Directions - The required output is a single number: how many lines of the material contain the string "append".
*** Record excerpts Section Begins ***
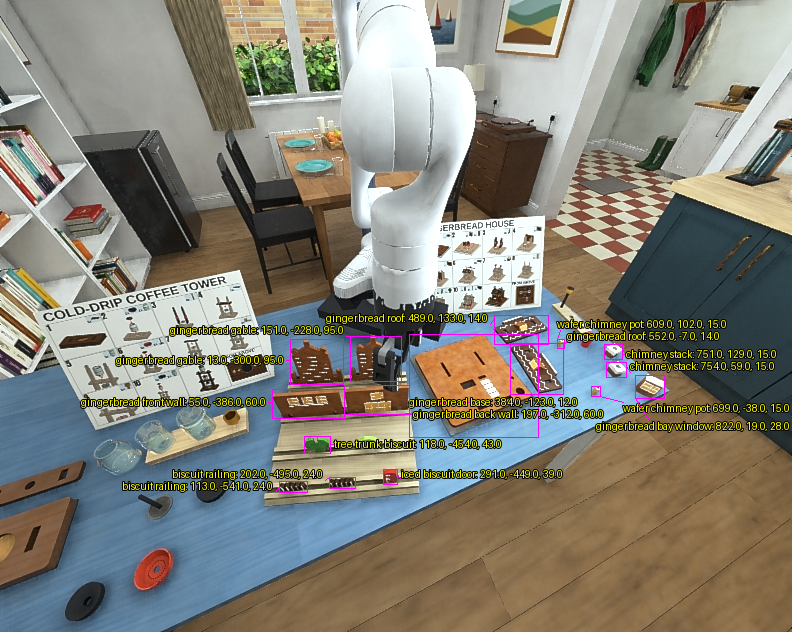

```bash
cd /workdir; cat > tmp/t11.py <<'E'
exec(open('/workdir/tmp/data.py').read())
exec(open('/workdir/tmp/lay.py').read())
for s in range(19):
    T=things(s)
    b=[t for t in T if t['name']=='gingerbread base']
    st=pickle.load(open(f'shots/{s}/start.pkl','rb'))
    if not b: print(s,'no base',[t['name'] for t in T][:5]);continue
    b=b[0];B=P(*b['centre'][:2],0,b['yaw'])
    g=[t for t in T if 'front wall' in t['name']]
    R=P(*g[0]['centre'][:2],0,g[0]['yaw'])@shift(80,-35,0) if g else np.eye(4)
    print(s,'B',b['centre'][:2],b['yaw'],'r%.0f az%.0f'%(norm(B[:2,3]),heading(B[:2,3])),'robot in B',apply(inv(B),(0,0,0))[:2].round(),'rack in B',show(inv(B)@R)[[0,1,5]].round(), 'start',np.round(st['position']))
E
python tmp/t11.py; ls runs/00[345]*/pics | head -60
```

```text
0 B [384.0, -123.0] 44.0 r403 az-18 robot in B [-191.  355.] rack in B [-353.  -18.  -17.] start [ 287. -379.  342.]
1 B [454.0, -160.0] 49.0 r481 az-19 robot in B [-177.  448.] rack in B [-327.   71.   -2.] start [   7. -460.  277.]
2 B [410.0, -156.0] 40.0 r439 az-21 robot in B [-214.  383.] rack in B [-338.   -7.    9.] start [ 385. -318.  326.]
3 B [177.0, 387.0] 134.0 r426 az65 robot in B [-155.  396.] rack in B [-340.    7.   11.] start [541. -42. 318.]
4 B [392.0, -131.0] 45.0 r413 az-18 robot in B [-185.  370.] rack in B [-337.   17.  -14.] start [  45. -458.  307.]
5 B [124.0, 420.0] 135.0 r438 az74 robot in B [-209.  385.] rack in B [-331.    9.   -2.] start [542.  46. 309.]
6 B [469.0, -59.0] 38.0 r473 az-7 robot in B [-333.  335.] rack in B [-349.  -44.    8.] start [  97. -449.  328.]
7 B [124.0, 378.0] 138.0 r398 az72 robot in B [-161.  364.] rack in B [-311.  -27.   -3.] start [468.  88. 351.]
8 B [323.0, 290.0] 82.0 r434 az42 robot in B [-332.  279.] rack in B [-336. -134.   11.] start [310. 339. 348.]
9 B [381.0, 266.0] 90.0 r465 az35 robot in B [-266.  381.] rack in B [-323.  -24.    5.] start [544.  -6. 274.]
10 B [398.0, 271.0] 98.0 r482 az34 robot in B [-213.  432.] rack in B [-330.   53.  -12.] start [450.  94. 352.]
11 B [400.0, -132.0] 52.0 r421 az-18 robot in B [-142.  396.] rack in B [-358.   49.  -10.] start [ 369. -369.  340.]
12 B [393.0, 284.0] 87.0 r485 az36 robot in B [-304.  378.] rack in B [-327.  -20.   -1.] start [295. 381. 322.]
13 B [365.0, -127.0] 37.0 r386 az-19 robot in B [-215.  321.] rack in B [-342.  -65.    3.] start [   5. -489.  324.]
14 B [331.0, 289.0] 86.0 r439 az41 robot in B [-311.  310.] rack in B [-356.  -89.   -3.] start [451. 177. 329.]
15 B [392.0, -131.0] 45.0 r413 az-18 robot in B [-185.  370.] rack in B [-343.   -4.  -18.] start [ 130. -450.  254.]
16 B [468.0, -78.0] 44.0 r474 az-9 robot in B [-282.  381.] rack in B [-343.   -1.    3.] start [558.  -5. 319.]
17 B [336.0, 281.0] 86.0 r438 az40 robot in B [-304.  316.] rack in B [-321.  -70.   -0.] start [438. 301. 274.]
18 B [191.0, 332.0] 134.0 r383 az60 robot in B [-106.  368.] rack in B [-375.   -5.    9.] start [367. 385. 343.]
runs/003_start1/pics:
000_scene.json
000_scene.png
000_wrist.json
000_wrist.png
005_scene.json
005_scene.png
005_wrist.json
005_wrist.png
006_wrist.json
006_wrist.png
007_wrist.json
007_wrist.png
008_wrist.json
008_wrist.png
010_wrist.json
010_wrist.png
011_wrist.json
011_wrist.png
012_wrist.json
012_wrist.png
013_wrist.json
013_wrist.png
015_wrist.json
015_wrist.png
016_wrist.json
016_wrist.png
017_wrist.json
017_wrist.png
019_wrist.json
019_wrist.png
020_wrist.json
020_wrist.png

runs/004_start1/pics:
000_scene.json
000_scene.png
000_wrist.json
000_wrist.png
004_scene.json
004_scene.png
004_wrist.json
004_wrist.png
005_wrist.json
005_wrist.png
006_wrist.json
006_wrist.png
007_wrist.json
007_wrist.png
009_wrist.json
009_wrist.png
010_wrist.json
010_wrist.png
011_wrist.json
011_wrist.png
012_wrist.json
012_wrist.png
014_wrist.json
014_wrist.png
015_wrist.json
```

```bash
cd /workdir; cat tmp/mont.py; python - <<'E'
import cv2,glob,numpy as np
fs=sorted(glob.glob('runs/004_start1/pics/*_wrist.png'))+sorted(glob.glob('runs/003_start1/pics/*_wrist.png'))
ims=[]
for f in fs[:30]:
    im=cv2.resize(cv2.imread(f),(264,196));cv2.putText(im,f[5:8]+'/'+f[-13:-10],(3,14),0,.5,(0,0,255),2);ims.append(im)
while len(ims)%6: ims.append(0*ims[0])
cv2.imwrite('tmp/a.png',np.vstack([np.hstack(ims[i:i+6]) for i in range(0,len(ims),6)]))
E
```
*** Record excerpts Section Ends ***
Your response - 2